Regulation, Media Mergers and the Consumers' Interest

Even when mergers don't make sense, the market does a better job than regulators of sorting the good from the bad. Remember AOL-Time Warner's 2000 marriage? Their shareholders certainly don't want you to.

Leo Hindery Jr. gets it right when noting, "Consumers and viewers won't gain a thing from regulators blocking the media-distribution industry's natural evolution" ("The Absurd Opposition to Media Mergers," op-ed, Sept. 9). But he misses two of the most important reasons why Chicken Little-ism about media mergers is unwarranted.

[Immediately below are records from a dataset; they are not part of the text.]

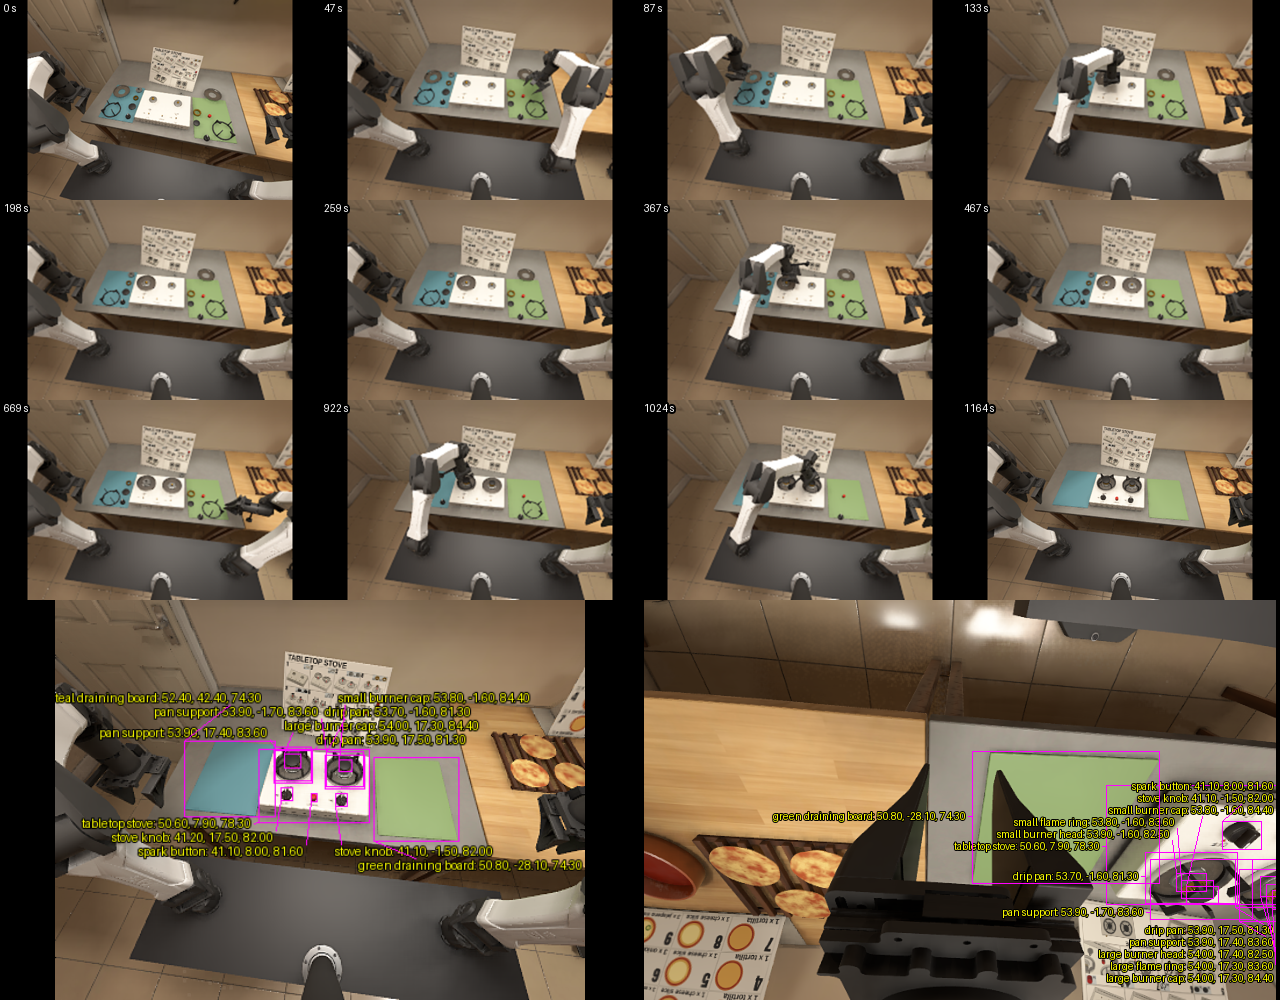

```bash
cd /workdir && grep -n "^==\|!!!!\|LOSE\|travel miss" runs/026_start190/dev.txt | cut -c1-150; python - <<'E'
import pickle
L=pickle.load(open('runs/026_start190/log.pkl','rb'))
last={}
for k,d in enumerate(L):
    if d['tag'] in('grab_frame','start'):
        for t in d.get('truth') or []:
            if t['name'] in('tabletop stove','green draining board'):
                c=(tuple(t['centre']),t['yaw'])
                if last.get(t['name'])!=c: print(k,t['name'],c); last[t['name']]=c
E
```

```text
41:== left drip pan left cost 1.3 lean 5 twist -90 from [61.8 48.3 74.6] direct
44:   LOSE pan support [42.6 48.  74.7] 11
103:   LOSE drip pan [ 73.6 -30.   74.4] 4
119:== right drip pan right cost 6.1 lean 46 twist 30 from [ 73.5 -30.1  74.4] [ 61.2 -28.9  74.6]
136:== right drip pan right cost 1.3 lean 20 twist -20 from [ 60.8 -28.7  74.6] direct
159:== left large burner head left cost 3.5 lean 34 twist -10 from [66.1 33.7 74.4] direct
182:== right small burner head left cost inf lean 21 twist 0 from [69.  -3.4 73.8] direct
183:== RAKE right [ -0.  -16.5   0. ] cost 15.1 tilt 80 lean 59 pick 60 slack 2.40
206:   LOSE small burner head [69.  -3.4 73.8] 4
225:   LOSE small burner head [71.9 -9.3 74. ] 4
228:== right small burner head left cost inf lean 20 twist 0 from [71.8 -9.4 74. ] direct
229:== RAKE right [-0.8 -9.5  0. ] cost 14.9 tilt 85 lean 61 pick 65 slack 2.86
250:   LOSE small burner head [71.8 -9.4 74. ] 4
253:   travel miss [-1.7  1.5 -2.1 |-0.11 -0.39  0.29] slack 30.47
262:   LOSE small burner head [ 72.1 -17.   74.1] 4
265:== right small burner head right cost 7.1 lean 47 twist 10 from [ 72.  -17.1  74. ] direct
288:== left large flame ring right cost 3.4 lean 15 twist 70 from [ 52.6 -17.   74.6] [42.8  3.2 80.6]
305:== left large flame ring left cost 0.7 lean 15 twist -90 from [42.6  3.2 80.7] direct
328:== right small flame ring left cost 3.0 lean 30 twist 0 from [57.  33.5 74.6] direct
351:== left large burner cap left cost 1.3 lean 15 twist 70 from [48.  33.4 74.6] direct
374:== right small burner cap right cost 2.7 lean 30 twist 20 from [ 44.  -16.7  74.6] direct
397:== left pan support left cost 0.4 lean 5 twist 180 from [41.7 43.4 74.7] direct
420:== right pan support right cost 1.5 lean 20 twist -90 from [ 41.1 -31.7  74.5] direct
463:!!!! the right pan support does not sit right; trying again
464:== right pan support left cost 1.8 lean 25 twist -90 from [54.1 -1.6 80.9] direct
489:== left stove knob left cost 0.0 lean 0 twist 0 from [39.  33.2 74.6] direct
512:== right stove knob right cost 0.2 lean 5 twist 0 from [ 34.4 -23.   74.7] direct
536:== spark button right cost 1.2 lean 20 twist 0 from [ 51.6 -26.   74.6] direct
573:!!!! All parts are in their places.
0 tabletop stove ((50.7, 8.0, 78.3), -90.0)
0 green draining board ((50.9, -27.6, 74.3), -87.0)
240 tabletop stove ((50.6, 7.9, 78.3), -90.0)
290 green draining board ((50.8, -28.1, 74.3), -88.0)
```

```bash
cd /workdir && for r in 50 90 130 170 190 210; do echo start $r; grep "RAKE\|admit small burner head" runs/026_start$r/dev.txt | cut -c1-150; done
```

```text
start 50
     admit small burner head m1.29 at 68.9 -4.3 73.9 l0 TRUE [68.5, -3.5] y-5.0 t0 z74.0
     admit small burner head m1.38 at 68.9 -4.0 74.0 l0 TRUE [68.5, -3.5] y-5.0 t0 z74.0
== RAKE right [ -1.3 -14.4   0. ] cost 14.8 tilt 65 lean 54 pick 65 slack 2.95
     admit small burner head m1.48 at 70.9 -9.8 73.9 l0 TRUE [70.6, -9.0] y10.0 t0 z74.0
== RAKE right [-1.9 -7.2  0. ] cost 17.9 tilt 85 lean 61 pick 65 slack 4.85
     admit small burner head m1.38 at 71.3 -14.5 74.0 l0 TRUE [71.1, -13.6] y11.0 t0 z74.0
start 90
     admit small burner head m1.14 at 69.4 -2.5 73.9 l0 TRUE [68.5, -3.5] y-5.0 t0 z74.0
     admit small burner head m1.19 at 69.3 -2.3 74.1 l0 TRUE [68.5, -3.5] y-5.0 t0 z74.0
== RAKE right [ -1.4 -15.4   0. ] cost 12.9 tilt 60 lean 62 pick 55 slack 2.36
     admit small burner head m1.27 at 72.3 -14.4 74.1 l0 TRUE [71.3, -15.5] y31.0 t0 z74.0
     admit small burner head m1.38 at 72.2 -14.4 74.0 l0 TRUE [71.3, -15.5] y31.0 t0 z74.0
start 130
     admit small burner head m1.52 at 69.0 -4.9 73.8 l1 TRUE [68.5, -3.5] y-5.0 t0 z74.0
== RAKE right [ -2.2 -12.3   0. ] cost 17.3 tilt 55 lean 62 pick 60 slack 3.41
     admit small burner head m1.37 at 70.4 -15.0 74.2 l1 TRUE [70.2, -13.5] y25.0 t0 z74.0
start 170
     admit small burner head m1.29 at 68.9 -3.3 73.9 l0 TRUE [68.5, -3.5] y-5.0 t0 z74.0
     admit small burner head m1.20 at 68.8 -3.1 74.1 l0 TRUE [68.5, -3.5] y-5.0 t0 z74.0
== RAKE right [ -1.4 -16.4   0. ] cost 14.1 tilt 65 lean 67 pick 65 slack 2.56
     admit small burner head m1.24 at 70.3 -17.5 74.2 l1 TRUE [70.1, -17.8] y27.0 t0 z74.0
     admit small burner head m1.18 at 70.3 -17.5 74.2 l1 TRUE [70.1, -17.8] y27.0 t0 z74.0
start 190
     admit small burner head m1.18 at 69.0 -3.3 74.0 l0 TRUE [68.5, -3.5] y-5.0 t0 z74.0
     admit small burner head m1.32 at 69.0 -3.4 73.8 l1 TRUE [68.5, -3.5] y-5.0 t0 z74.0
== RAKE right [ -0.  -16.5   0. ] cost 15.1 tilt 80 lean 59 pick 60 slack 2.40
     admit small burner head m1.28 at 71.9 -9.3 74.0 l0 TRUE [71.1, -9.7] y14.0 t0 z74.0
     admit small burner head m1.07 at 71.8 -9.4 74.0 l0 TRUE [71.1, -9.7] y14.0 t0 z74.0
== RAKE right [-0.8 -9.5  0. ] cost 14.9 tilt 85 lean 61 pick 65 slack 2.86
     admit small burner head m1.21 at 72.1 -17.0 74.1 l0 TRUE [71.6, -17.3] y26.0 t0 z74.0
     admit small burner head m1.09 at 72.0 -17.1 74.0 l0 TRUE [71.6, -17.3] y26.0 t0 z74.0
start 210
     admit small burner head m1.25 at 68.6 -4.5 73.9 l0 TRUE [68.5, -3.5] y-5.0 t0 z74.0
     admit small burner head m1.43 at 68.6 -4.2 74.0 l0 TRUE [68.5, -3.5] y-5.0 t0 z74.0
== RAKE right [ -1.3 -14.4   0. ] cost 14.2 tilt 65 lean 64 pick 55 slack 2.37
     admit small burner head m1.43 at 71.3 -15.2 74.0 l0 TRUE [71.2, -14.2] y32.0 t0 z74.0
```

Even when mergers don't make sense, the market does a better job than regulators of sorting the good from the bad. Remember AOL-Time Warner's 2000 marriage? Their shareholders certainly don't want you to. Regulators worried the sky would fall if they wed, but they divorced just a few years later after losing over $100 billion on the mega-flop. Likewise, News Corp 2003 deal for DirecTV was a disaster, and DirecTV was spun off after three years.

There is plenty of churn in the media world with old giants fading away and new players and technologies rapidly emerging. A decade ago nobody predicted that we'd be getting so much of our daily media diet from Google, Apple, Amazon, Facebook and other Internet services. Now the old giants have to play ball with them, and there's never been more competition as a result.

Regardless of who owns what, we're living in media's golden age, with unprecedented diversity and consumer choice.